Have you encountered troubles or mishaps when starting a business? How did you fix them?

In the beginning, we must have encountered every problem known to real estate, problems that we had to fix the hard way, through persistence, through blocking and tackling. Starting out, the problem is often that your project, whether a duplex or a 7-11, takes too long before the rent finally starts or costs too much to develop.

There is no magic bullet; the only solution is to put more money into the deal. The best way to make this problem far worse is to fail to tell your investors about it immediately. Full and complete disclosure solves a host of problems.

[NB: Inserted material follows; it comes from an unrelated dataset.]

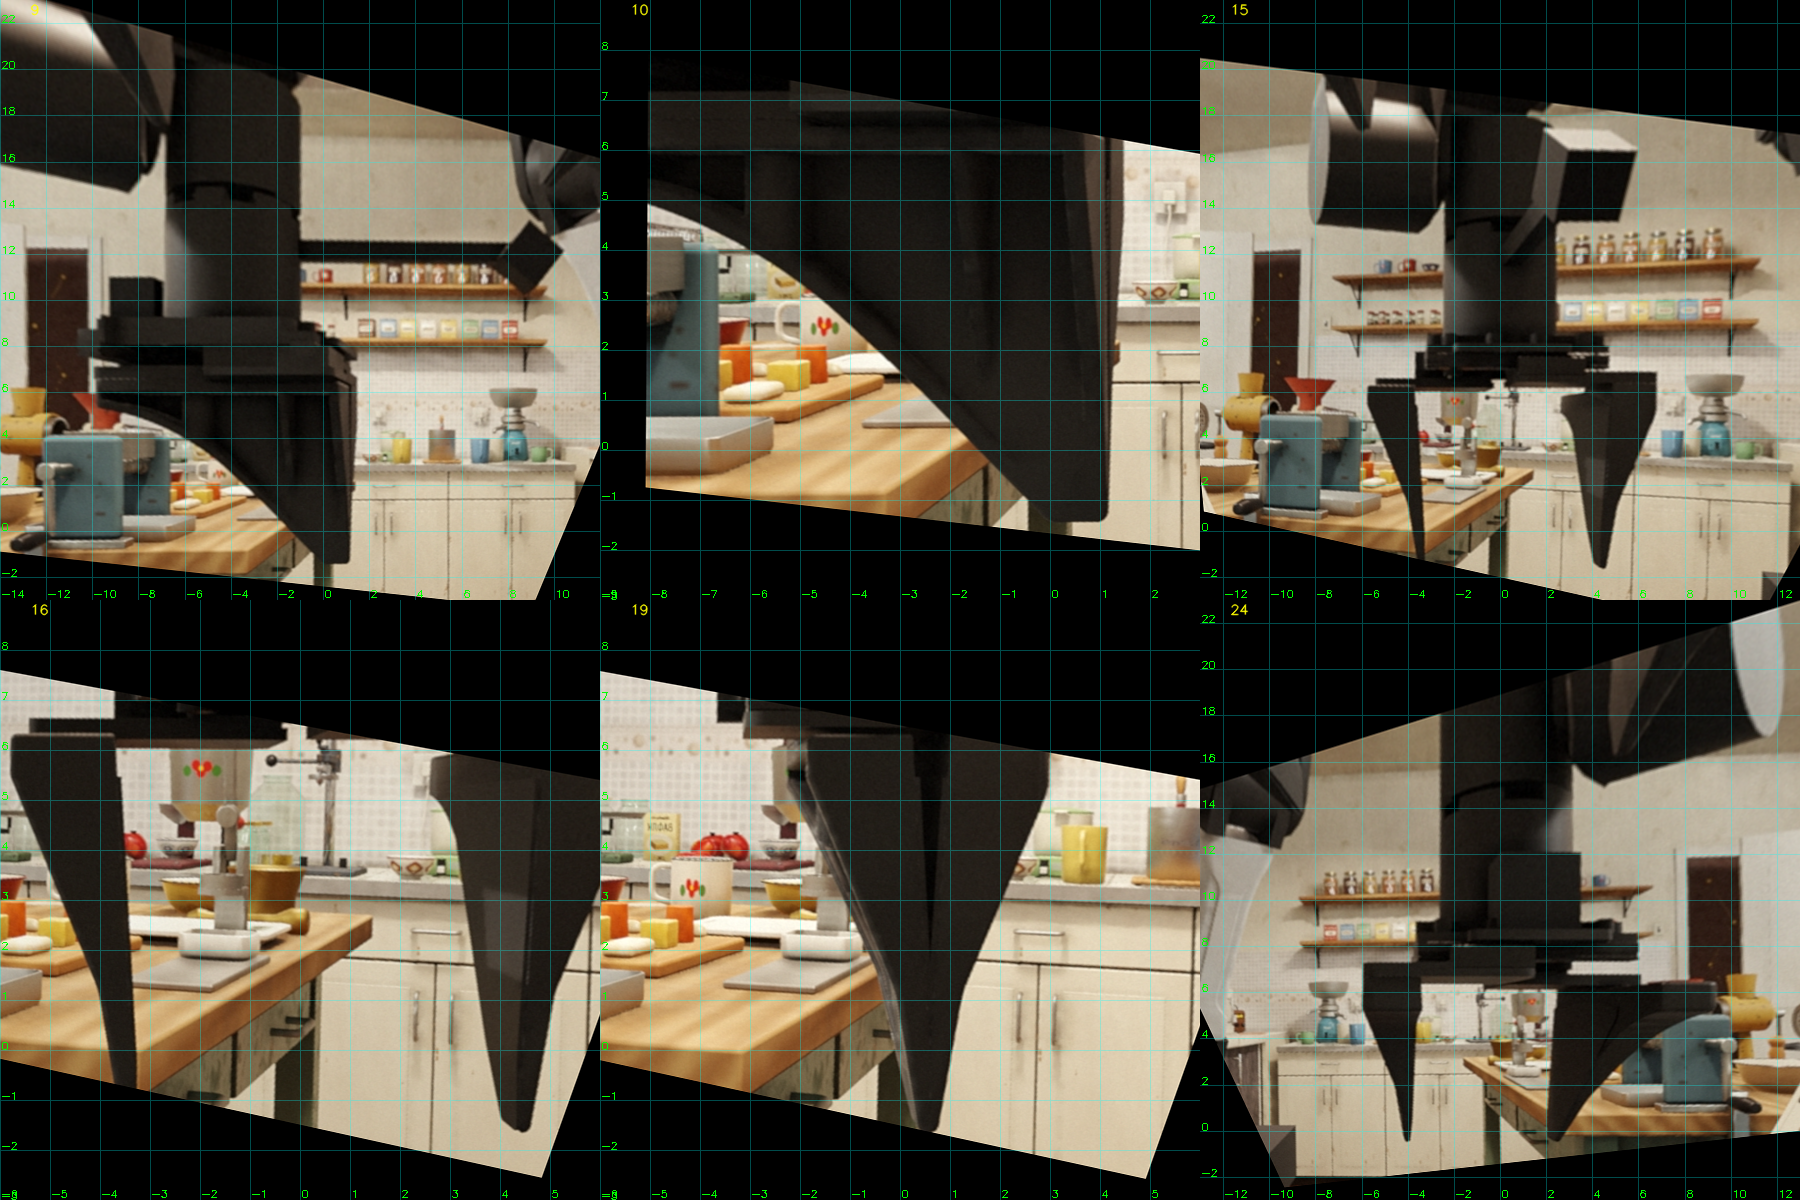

By the way, as long as you’re in business, you will have problems. My shrewd mother used to say, “No problems, no business.”

What advice would you give to our readers or young entrepreneurs who want to start a business today? Where should they start?

Before I would start a business anywhere, I would research this question: Is this city growing? Is it vibrant? If a city’s prospects for growth are dim, if it is stagnant or, worse, bleeding jobs or population, you need to move. To paraphrase Warren Buffet, I’d rather be a mediocre developer in a brilliant city than a brilliant developer in my hometown of Lancaster, California. Verify your chosen town’s rate of growth and future prospects before you commit yourself fully. The where you develop is far more important than the what you develop.

Republished with permission from author. This interview first appeared on Startup Savant.